Asking to name 140 good players feels pretty arbitrary/unfair unless there's a significant portion of the playerbase that can name exactly 120 good players with ease but struggle to name 140 of them. It's also an unrealistically high bar to set to expect a manager to know every single good player in the draft, for every tier, and even if went by your usual power rankings we'd probably be expecting like 50 or 60 good players in total or so.


I'm ok with the OP's suggestion if the the community stagnates in quality for the next decade-ish, but as it is, I'm not a fan of how it's literally cutting in half team tour representation for lower tiers, old gens too if wcop becomes all CGOU, when we have available a far simpler solution with much better contained drawbacks.
 
Personally, I believe that Smogon should prioritize inclusion. I have to disagree that Smogon doesn't have 140 quality players. While I hate to use this as a pedometer, I believe OLT is something that shows how deep our player base is. I'm sure most of us have tried to qualify and realized just how difficult it is consistently beating people around 1800 ELO (there are currently 300+ people above 1800 on the ladder).

However, I believe that saying there are 140 SPL quality players is accurate. Nothing quite compares to the pressure of playing in SPL or World Cup, even if/when you play VGC events, you're playing for yourself, but there is something about letting your team down that provides an extra level of pressure.

Regardless of this point, nothing rivals the experience of playing in these two tournaments. As someone who has sat some out and participated in others, I can genuinely say theres no better experience on Smogon than being able to work with your team to accomplish something bigger than yourself.
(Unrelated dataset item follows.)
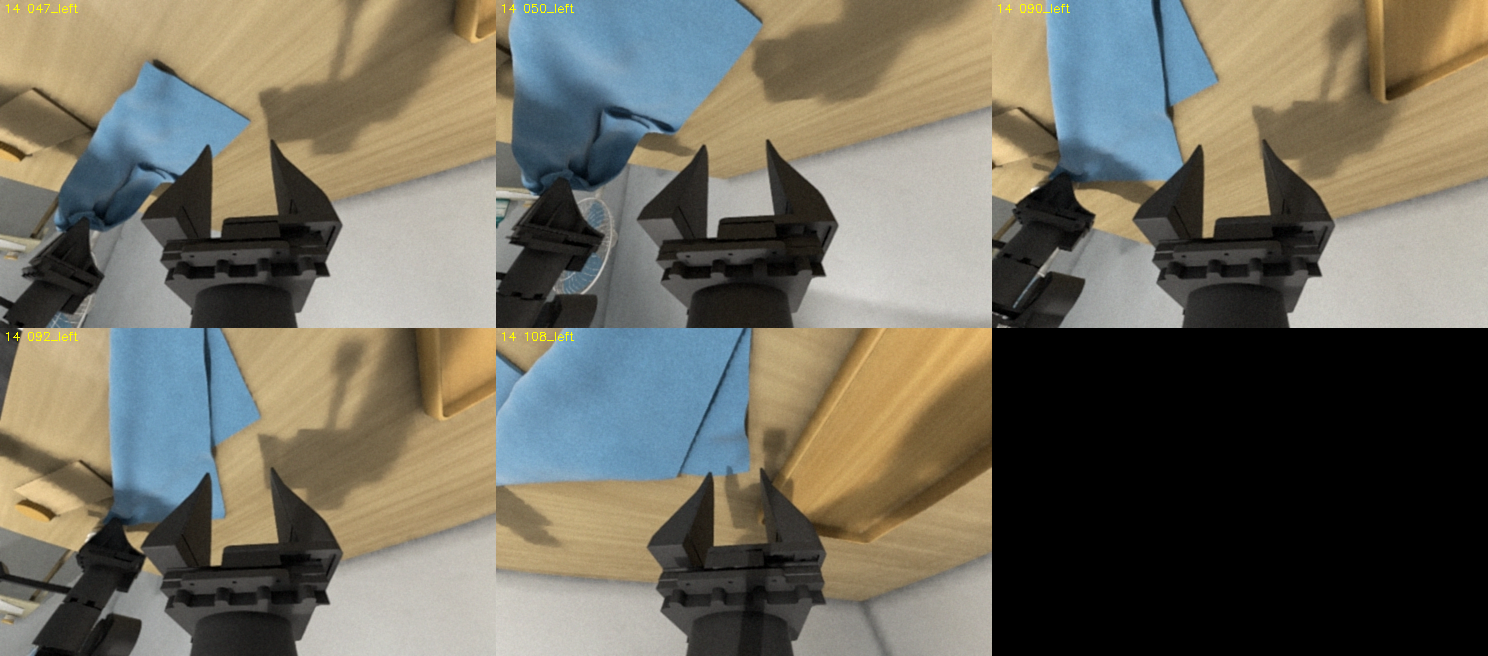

I believe we should allow as many people as we can to share this experience and reduce the amount of circle jerk because lets be honest, when you get to the tail end of the rosters, whether it be 10, 12, or 14 "friends" will always get in over slightly better players.
 
or perhaps it's because folks want to add 20 slots to a tournament that has existing tiers already unable to field 10 quality players
I feel like I've said my thoughts in public already, but I suppose I will put them into a more cohesive form. It's always hard to know how much stock to put into the 43 likes Heysup currently has on his post, but I know for a fact many people share a similar opinion due to the public outcry that occurred after last year's SPL format was announced. I was initially always on board with expanding the tournament, but the more I think about it, the more I agree with people like ABR and dice. There really are not that many good players on Smogon. People obviously have their own opinions, but after spending about 6 years on this site and writing a plethora of predictions and Power Rankings, I can safely say that there is no way in hell we have enough good players on this website to justify having a 14-slot SPL. I'm sure if you, the reader, came up with your own list of players that you would consider to be good or even above average, you could not possibly come up with 140 names. Hell, I think if anything we should be reducing the size of the tour.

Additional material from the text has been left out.